B King saysJanuary 18, 2011 at 5:37 am
I think you have lots of good insights, and I enjoy reading the blog. I have also recently been turned off by the anger apparent in your posts. Blogging is a long-term persuasive endeavor, that changes peoples minds after they have had a chance to get to know a writer and see his thoughts develop. You aren’t ever going to shake anyone out of complacency – it doesn’t work that way. You make good insights, you are considerate of opposing views, you take the time to try and understand them, and patiently point out where they are wrong or where you agree, and you build credibility. The recent invective triggers too many hot buttons and shuts minds from hearing what you have to say. I instinctively begin to lump the blog into the vast chasm of right-wing “free market” blather, despite the valid and insightful points. I was directed to the blog by a link from Matt Yglesias, who does stellar land-use/free market blogging (although he gets a little exhaustively arrogant at times, as well). I’m a real estate professional who is active in public policy in precisely the types of situations you write about, and I think your points are not talked about enough in our community. But you risk turning away interested readers who are actually in a place to affect the change you are talking about.

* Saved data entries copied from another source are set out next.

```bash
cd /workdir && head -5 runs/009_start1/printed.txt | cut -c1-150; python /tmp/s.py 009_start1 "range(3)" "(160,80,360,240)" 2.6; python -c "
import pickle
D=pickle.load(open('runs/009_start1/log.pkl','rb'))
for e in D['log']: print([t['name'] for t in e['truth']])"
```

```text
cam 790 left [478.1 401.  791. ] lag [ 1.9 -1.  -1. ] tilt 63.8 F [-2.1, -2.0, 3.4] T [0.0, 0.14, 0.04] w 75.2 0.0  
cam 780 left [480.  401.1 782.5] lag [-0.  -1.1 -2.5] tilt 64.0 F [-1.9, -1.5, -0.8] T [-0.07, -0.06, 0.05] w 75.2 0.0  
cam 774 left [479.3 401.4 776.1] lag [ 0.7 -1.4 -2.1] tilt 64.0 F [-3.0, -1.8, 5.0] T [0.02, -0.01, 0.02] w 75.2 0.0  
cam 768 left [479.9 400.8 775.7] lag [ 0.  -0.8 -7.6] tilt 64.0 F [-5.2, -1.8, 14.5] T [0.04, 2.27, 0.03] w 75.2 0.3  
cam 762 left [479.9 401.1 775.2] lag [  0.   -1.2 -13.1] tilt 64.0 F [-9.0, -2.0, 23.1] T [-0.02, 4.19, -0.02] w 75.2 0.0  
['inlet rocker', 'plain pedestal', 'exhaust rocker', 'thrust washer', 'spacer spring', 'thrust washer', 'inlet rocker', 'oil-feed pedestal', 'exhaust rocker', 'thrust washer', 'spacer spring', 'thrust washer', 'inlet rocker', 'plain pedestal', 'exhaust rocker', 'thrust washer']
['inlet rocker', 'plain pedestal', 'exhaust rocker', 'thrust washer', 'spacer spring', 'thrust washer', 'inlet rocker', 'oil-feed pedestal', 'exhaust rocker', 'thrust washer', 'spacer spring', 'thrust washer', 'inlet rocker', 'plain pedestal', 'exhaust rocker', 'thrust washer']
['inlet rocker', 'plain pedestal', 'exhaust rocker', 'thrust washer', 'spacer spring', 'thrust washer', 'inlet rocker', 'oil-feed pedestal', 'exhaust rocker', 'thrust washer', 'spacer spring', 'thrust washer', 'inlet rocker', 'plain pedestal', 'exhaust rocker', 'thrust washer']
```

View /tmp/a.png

Dan saysJanuary 18, 2011 at 5:39 am
I’m the author of the first comment. Sorry, Stephen, for misspelling your name! I share your passion on these issues and your conviction that land use is a keystone issue that affects so many others. Like many people who live in cities, I’m pretty liberal. I found this blog via links from Matt Yglesias. I’m not your enemy. Indeed, reading your ideas and others like you, I’m more and more convinced that the best way to fight for the things I’ve fought for in the past (environmentalism, affordable housing), etc., is by sharing your agenda. I’m attempting to put that agenda in action here in Austin. I managed to convince a group of (again, liberal) government students to do their class project on the benefits of performance pricing in Austin. One of them joined with me in testifying in favor of extending parking meter hours downtown. The issues align so naturally with the sort of liberal/radical city culture I’ve been enmeshed in of bikes and coops and DIY.
Yet, I know I’ve hesitated about recommending your blog to friends who aren’t as convinced, because I’m afraid they’ll come here and find, er, some post bashing acorn or HSR without explanation and just get really turned off. Anyway, it’s a great blog and if the “inflammatory rhetoric” is here to stay, I’ll put up with it and stay quiet about it from now on, but that’s my two more cents.
Alex B. saysJanuary 18, 2011 at 2:18 pm
I don’t mind the caustic rhetoric so long as you do the issues justice. Too often, the problem I have with your retorts is that they do not offer a ‘why.’ You assert the New York Times is statist without explaining your position or supporting it at all. If your purpose is to be inflammatory, that’s one thing – but I find this to be quite lazy.
The other major issue I have is one of accuracy. You have a tendency to make these kinds of caustic remarks, but even those that are well supported by logic and reason are too often laced with broad and inaccurate charges against ‘liberals’ or ‘planners’ as if there is one uniform bloc of such individuals moving in lock-step. I think this does a disservice to your core material because (though you may not realize it) many liberals and planners (for example) embrace the kinds of things you discuss. It’s disappointing to see you cheapen your analysis with such remarks.
There are a huge number of liberals in cities who have embraced concepts like performance parking. One fundamental observation is that national-level politics, party definitions, and policy debates has very little to do with what happens on the local level. Instead of throwing barbs into the existing and vapid churn of left vs. right, I’d prefer to see a little more acknowledgment of the reality on the ground. If you’re more interested in taking potshots against ‘liberals’ or ‘planners’ (two groups I think you’d have trouble trying to define in a way that fits your stereotypes, by the way), that’s fine. I also think it would be a shame, since there is good discussion to be had about these issues.